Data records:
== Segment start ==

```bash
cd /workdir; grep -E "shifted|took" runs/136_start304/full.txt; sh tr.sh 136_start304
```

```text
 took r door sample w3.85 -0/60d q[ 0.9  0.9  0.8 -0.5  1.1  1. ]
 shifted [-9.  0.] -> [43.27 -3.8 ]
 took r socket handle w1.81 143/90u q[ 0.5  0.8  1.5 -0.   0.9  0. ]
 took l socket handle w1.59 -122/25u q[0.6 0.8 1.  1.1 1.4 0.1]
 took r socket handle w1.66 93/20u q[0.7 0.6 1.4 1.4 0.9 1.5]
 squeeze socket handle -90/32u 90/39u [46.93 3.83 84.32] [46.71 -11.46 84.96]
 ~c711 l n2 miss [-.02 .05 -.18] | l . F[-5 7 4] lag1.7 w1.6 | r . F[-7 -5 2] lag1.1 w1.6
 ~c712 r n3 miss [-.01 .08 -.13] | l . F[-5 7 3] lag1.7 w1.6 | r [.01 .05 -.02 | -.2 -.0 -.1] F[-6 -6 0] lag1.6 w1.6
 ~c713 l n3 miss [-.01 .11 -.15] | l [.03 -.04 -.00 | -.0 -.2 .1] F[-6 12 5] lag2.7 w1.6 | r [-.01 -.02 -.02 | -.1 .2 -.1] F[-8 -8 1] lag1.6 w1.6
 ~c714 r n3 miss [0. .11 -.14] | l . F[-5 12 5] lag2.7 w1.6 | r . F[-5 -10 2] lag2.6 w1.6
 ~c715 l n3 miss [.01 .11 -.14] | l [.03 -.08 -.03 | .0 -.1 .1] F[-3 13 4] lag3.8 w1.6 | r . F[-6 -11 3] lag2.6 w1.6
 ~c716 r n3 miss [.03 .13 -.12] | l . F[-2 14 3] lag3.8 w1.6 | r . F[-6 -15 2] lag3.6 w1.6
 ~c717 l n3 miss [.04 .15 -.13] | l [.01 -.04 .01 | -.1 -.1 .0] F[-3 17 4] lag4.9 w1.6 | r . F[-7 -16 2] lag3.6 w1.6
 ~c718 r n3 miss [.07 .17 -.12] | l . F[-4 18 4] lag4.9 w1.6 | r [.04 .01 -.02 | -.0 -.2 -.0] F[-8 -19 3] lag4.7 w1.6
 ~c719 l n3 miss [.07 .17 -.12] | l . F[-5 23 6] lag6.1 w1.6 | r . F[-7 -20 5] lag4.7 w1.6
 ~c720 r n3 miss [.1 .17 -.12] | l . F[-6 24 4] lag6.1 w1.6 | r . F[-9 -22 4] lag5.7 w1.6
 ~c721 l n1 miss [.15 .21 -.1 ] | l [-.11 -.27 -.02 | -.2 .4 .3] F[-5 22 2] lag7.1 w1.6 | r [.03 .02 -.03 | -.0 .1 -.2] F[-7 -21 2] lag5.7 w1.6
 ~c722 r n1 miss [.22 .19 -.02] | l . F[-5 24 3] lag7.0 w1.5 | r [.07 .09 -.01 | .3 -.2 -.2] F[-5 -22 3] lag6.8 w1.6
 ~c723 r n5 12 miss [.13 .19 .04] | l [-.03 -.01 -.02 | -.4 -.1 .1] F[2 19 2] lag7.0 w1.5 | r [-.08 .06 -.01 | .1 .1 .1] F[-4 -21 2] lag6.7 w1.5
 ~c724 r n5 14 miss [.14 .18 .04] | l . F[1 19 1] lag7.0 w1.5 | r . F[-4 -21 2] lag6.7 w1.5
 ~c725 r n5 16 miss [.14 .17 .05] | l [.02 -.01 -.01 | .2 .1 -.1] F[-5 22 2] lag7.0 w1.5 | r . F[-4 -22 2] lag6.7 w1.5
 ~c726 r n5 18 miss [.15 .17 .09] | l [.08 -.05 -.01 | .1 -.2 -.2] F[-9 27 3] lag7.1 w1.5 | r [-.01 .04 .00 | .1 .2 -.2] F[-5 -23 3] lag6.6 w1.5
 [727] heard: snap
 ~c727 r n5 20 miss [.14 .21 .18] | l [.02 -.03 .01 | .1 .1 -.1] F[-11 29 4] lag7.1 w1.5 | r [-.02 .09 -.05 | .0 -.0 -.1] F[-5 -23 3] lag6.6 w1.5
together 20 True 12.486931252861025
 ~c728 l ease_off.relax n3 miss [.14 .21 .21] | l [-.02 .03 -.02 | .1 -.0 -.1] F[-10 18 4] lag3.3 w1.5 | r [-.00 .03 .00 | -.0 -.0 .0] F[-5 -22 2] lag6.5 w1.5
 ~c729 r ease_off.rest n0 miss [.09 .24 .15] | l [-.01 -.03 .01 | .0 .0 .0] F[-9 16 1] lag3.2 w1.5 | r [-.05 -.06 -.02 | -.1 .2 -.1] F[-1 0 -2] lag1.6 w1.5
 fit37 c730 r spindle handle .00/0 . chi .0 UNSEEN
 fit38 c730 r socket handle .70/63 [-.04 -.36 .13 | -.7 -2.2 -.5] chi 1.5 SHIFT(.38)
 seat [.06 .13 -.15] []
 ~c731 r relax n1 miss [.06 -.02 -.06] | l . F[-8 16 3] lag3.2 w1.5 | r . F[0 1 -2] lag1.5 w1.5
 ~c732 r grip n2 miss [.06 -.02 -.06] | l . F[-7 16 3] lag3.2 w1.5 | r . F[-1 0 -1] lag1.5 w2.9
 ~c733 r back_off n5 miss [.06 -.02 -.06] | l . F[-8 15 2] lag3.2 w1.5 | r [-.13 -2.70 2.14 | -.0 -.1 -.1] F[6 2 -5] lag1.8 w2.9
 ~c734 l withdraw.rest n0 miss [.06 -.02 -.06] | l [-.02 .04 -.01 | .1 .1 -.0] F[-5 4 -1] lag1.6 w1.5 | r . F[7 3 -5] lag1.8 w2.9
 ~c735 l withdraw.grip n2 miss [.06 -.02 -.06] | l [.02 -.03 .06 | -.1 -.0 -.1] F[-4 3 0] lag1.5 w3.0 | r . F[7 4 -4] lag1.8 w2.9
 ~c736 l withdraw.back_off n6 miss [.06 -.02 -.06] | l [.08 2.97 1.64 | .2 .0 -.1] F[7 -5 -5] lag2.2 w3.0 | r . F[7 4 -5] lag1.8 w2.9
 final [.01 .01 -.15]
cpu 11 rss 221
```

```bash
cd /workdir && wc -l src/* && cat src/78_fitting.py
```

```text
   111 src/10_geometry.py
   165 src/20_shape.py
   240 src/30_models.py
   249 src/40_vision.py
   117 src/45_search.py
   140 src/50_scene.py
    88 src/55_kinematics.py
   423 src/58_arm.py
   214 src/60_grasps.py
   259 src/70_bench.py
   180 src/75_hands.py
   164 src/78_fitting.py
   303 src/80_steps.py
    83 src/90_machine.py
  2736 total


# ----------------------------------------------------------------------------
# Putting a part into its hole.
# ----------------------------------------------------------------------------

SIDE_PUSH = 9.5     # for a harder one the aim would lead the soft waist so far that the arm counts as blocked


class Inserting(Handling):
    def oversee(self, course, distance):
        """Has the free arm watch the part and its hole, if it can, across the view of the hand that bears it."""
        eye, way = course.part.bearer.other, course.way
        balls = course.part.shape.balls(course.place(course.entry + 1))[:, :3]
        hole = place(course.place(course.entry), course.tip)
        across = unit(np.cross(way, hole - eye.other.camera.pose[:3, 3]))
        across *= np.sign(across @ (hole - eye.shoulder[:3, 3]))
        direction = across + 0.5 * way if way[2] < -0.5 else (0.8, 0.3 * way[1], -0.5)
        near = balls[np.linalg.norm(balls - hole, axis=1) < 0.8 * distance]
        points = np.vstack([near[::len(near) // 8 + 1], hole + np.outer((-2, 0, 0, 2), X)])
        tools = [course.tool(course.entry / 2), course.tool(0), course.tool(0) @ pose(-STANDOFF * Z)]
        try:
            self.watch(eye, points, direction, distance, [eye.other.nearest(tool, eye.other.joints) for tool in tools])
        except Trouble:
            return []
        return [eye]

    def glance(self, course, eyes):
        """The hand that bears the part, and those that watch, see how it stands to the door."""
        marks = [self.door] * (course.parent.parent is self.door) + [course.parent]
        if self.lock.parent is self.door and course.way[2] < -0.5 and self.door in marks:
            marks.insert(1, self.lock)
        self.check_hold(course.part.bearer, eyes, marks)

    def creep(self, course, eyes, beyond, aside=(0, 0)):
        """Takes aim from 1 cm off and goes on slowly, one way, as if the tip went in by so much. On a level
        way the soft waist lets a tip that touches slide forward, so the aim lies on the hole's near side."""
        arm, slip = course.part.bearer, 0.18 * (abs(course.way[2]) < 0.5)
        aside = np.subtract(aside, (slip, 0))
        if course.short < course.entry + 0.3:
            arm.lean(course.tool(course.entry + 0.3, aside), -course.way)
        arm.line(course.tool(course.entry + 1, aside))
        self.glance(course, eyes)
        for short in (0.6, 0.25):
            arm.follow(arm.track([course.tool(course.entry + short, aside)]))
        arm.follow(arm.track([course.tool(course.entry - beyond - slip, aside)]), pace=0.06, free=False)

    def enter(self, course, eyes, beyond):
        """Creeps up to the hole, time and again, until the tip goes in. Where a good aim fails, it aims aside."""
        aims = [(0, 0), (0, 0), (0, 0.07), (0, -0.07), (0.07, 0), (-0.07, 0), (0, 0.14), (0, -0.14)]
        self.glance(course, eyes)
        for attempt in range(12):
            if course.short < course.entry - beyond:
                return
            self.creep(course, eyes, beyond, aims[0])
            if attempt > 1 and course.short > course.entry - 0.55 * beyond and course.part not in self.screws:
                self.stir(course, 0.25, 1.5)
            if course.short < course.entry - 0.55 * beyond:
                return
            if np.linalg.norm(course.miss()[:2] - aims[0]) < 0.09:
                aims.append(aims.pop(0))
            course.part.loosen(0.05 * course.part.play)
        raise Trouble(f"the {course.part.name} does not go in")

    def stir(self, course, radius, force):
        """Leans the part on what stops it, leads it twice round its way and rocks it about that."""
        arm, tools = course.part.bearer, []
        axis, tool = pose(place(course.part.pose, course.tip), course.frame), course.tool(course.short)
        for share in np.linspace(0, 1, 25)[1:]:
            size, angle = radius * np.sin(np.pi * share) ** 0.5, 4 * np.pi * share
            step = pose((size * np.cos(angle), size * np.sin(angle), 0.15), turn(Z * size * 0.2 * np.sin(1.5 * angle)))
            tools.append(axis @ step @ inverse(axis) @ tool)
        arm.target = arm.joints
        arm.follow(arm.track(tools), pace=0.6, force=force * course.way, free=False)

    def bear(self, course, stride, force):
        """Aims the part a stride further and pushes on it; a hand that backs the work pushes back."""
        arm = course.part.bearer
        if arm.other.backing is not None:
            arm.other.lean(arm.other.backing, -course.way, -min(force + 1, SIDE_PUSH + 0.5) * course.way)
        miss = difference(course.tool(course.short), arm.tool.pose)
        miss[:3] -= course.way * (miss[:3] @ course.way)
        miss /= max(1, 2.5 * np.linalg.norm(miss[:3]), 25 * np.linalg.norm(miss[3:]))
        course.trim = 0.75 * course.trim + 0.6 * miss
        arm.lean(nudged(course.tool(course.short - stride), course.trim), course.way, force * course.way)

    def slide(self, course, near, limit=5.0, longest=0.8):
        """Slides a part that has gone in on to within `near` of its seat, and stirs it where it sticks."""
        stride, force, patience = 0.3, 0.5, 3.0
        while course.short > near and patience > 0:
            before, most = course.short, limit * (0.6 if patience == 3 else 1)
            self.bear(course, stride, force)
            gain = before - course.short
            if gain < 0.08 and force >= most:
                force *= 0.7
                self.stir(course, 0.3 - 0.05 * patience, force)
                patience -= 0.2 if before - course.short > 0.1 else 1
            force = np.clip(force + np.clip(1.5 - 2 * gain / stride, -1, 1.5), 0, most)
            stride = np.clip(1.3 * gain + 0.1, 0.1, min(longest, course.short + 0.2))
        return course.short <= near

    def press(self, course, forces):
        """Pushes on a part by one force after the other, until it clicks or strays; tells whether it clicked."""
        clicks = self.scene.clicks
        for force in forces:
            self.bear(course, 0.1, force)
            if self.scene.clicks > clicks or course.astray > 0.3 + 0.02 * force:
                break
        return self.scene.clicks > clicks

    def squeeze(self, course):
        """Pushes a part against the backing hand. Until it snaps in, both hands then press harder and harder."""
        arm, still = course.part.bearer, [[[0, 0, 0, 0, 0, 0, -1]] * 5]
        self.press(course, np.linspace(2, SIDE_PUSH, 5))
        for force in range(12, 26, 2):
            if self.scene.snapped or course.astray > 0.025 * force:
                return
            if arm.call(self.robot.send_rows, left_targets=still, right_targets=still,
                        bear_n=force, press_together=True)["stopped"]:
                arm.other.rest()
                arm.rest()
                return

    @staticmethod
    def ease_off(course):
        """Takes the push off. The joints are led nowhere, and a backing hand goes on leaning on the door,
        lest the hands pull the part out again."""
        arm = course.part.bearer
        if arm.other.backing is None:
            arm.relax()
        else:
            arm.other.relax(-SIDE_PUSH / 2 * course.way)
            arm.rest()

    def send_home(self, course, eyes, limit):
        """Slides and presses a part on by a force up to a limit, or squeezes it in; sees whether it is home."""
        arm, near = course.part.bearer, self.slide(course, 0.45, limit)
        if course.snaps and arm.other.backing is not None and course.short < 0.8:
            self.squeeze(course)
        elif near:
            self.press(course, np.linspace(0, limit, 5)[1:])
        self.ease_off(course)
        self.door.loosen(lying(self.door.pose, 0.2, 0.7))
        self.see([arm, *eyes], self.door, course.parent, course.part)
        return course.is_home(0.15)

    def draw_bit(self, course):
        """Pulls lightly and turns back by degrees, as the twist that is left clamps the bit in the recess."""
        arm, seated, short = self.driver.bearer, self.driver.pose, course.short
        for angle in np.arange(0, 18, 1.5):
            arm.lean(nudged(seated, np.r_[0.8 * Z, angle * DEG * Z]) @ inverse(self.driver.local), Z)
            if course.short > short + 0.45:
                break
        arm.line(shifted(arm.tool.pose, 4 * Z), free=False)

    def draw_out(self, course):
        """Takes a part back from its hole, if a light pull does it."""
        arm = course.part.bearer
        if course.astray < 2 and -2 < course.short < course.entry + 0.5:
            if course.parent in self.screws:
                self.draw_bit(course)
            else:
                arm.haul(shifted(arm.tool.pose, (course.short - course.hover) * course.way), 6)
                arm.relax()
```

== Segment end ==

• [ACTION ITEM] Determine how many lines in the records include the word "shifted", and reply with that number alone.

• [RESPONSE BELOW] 4